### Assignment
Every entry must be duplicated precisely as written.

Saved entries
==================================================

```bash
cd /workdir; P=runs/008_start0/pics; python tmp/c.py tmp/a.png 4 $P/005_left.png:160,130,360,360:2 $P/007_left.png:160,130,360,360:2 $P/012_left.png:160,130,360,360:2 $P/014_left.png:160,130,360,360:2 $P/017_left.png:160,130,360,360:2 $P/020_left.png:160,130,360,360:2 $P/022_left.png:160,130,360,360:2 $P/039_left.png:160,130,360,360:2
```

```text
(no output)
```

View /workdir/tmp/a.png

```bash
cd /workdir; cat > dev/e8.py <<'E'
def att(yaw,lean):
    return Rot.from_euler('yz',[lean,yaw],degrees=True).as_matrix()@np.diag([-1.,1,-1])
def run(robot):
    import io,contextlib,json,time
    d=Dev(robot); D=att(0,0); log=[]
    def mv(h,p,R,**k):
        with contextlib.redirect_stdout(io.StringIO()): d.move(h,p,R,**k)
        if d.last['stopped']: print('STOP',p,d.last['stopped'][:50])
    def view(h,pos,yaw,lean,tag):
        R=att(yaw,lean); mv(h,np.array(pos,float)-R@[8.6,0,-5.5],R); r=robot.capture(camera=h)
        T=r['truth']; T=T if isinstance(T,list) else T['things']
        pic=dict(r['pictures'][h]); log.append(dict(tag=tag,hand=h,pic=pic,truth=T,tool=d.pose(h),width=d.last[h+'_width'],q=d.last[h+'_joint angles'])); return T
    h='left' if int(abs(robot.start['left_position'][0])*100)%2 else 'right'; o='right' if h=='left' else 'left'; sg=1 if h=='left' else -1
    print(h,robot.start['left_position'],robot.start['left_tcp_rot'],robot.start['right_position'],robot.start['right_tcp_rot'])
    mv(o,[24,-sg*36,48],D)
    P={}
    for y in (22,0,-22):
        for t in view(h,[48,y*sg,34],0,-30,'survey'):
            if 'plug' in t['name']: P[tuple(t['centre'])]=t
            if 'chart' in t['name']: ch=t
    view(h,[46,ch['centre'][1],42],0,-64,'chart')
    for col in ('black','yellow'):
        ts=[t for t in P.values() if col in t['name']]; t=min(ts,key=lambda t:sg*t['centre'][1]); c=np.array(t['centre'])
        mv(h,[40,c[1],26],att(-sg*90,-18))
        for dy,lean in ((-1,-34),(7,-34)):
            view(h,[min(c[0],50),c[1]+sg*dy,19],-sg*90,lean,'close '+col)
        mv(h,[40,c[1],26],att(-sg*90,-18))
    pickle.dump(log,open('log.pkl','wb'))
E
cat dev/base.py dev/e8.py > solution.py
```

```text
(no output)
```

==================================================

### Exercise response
```bash
cd /workdir; P=runs/008_start0/pics; python tmp/c.py tmp/a.png 4 $P/005_left.png:160,130,360,360:2 $P/007_left.png:160,130,360,360:2 $P/012_left.png:160,130,360,360:2 $P/014_left.png:160,130,360,360:2 $P/017_left.png:160,130,360,360:2 $P/020_left.png:160,130,360,360:2 $P/022_left.png:160,130,360,360:2 $P/039_left.png:160,130,360,360:2
```

```text
(no output)
```

View /workdir/tmp/a.png

```bash
cd /workdir; cat > dev/e8.py <<'E'
def att(yaw,lean):
    return Rot.from_euler('yz',[lean,yaw],degrees=True).as_matrix()@np.diag([-1.,1,-1])
def run(robot):
    import io,contextlib,json,time
    d=Dev(robot); D=att(0,0); log=[]
    def mv(h,p,R,**k):
        with contextlib.redirect_stdout(io.StringIO()): d.move(h,p,R,**k)
        if d.last['stopped']: print('STOP',p,d.last['stopped'][:50])
    def view(h,pos,yaw,lean,tag):
        R=att(yaw,lean); mv(h,np.array(pos,float)-R@[8.6,0,-5.5],R); r=robot.capture(camera=h)
        T=r['truth']; T=T if isinstance(T,list) else T['things']
        pic=dict(r['pictures'][h]); log.append(dict(tag=tag,hand=h,pic=pic,truth=T,tool=d.pose(h),width=d.last[h+'_width'],q=d.last[h+'_joint angles'])); return T
    h='left' if int(abs(robot.start['left_position'][0])*100)%2 else 'right'; o='right' if h=='left' else 'left'; sg=1 if h=='left' else -1
    print(h,robot.start['left_position'],robot.start['left_tcp_rot'],robot.start['right_position'],robot.start['right_tcp_rot'])
    mv(o,[24,-sg*36,48],D)
    P={}
    for y in (22,0,-22):
        for t in view(h,[48,y*sg,34],0,-30,'survey'):
            if 'plug' in t['name']: P[tuple(t['centre'])]=t
            if 'chart' in t['name']: ch=t
    view(h,[46,ch['centre'][1],42],0,-64,'chart')
    for col in ('black','yellow'):
        ts=[t for t in P.values() if col in t['name']]; t=min(ts,key=lambda t:sg*t['centre'][1]); c=np.array(t['centre'])
        mv(h,[40,c[1],26],att(-sg*90,-18))
        for dy,lean in ((-1,-34),(7,-34)):
            view(h,[min(c[0],50),c[1]+sg*dy,19],-sg*90,lean,'close '+col)
        mv(h,[40,c[1],26],att(-sg*90,-18))
    pickle.dump(log,open('log.pkl','wb'))
E
cat dev/base.py dev/e8.py > solution.py
```

```text
(no output)
```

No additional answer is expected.